Apesar de tudo isso, num mundo polarizado entre o capitalismo e o socialismo, principalmente durante a Guerra Fria, esse regime autoritário e assassino recebeu o apoio de políticos e de muitas pessoas de esquerda (embora não toda a esquerda) de diferentes lugares do mundo, que viam na União Soviética um contrapeso aos Estados Unidos e uma aliada no enfrentamento ao capitalismo. Da mesma, outros políticos e muitas pessoas de direita (embora não toda a direita) apoiaram outras ditaduras que, alinhadas com o lado capitalista (por exemplo, no Brasil e em outros países da América Latina), eram vistas como aliadas no enfrentamento ao comunismo.

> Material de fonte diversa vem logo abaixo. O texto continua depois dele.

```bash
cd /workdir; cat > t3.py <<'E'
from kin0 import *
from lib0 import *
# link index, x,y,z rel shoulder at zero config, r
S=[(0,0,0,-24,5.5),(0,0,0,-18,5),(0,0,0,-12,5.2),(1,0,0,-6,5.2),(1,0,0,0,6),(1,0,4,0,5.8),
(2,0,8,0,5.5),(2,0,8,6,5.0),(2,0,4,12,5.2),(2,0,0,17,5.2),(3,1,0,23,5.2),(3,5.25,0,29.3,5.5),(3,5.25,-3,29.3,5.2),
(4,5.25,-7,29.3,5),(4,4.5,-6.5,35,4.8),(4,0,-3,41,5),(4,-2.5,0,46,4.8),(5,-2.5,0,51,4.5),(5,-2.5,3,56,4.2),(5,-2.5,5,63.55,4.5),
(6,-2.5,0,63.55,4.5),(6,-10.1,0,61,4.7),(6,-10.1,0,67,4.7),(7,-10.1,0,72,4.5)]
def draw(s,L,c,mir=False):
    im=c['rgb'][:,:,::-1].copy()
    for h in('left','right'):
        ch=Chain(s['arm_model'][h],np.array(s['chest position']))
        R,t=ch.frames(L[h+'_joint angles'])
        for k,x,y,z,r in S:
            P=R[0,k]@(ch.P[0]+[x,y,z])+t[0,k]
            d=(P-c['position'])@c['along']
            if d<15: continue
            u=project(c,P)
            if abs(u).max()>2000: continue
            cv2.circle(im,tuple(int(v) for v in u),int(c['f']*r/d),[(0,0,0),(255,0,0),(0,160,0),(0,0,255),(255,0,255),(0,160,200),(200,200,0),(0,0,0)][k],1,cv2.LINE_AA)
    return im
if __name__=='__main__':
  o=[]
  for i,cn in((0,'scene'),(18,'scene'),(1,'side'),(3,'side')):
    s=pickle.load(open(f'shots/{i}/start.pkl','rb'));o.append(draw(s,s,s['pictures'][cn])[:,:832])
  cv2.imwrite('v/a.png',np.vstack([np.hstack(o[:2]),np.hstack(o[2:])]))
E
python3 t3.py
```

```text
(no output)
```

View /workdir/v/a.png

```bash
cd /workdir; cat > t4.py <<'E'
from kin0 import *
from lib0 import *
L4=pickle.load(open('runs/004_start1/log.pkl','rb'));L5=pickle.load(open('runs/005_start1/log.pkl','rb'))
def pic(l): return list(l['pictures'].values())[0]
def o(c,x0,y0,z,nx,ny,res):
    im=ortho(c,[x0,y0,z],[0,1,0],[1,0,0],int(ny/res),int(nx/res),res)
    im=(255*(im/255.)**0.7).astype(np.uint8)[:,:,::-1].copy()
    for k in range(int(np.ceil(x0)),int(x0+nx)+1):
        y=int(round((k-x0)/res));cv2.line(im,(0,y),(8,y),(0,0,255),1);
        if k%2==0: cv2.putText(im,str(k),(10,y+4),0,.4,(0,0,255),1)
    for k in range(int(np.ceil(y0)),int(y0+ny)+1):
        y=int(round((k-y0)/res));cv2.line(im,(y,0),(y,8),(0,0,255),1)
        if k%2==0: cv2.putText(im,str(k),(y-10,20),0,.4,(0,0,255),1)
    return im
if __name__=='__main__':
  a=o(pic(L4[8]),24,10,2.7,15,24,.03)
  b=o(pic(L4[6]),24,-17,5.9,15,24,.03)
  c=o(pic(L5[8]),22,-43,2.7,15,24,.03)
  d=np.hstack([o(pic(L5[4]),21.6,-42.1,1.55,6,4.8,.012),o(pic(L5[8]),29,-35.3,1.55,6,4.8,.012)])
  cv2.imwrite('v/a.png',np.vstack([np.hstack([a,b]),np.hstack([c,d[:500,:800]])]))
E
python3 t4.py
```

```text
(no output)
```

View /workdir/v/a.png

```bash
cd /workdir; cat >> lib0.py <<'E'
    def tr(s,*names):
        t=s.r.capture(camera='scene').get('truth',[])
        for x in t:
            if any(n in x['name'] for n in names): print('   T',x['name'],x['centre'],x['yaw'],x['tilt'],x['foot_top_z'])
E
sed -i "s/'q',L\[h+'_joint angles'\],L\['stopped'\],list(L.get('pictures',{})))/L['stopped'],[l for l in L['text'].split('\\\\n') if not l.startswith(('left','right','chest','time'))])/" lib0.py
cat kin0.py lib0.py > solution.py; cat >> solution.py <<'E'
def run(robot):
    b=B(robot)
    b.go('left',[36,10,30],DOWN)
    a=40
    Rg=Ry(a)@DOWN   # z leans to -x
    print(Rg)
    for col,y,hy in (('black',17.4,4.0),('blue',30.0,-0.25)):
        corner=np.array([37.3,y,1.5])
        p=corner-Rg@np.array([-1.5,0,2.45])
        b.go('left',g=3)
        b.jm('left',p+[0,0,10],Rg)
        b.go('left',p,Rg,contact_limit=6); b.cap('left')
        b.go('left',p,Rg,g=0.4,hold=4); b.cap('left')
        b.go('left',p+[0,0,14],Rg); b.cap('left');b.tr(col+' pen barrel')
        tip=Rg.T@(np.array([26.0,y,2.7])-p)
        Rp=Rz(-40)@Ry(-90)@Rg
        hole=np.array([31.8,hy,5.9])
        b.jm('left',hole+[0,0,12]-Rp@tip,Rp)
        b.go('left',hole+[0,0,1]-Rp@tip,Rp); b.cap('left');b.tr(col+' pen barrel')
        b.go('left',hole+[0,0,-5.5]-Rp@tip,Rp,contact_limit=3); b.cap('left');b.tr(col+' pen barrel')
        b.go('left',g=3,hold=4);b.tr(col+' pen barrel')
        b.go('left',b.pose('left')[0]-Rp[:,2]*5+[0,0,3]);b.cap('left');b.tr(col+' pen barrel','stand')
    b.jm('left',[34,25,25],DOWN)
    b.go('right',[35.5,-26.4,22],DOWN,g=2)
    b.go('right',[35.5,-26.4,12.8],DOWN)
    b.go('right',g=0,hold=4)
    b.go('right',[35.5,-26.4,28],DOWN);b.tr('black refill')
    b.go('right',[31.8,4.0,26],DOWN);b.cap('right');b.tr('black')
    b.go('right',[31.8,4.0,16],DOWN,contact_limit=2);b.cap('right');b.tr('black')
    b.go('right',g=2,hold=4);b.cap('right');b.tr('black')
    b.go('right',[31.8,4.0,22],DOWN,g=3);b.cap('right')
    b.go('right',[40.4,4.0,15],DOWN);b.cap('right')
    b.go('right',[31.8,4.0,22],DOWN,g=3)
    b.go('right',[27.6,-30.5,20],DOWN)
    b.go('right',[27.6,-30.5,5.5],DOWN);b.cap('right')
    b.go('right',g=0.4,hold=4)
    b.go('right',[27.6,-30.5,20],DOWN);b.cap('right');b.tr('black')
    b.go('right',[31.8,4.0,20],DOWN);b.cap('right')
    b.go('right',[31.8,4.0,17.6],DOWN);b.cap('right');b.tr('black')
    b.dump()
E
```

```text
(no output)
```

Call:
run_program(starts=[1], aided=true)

Imagem de satélite mostra base aérea de Kherson, na Ucrânia, após ataque russo Foto: Planet Labs PBC/AP

Após a queda do Muro de Berlim em 1989 e do regime comunista soviético em 1991, a URSS foi dissolvida e suas 15 repúblicas se tornaram independentes, entre elas a Ucrânia. A Rússia passou por um processo de liberalização econômica, adotou o capitalismo e normalizou suas relações com o Ocidente, mas o regime político continuou autoritário.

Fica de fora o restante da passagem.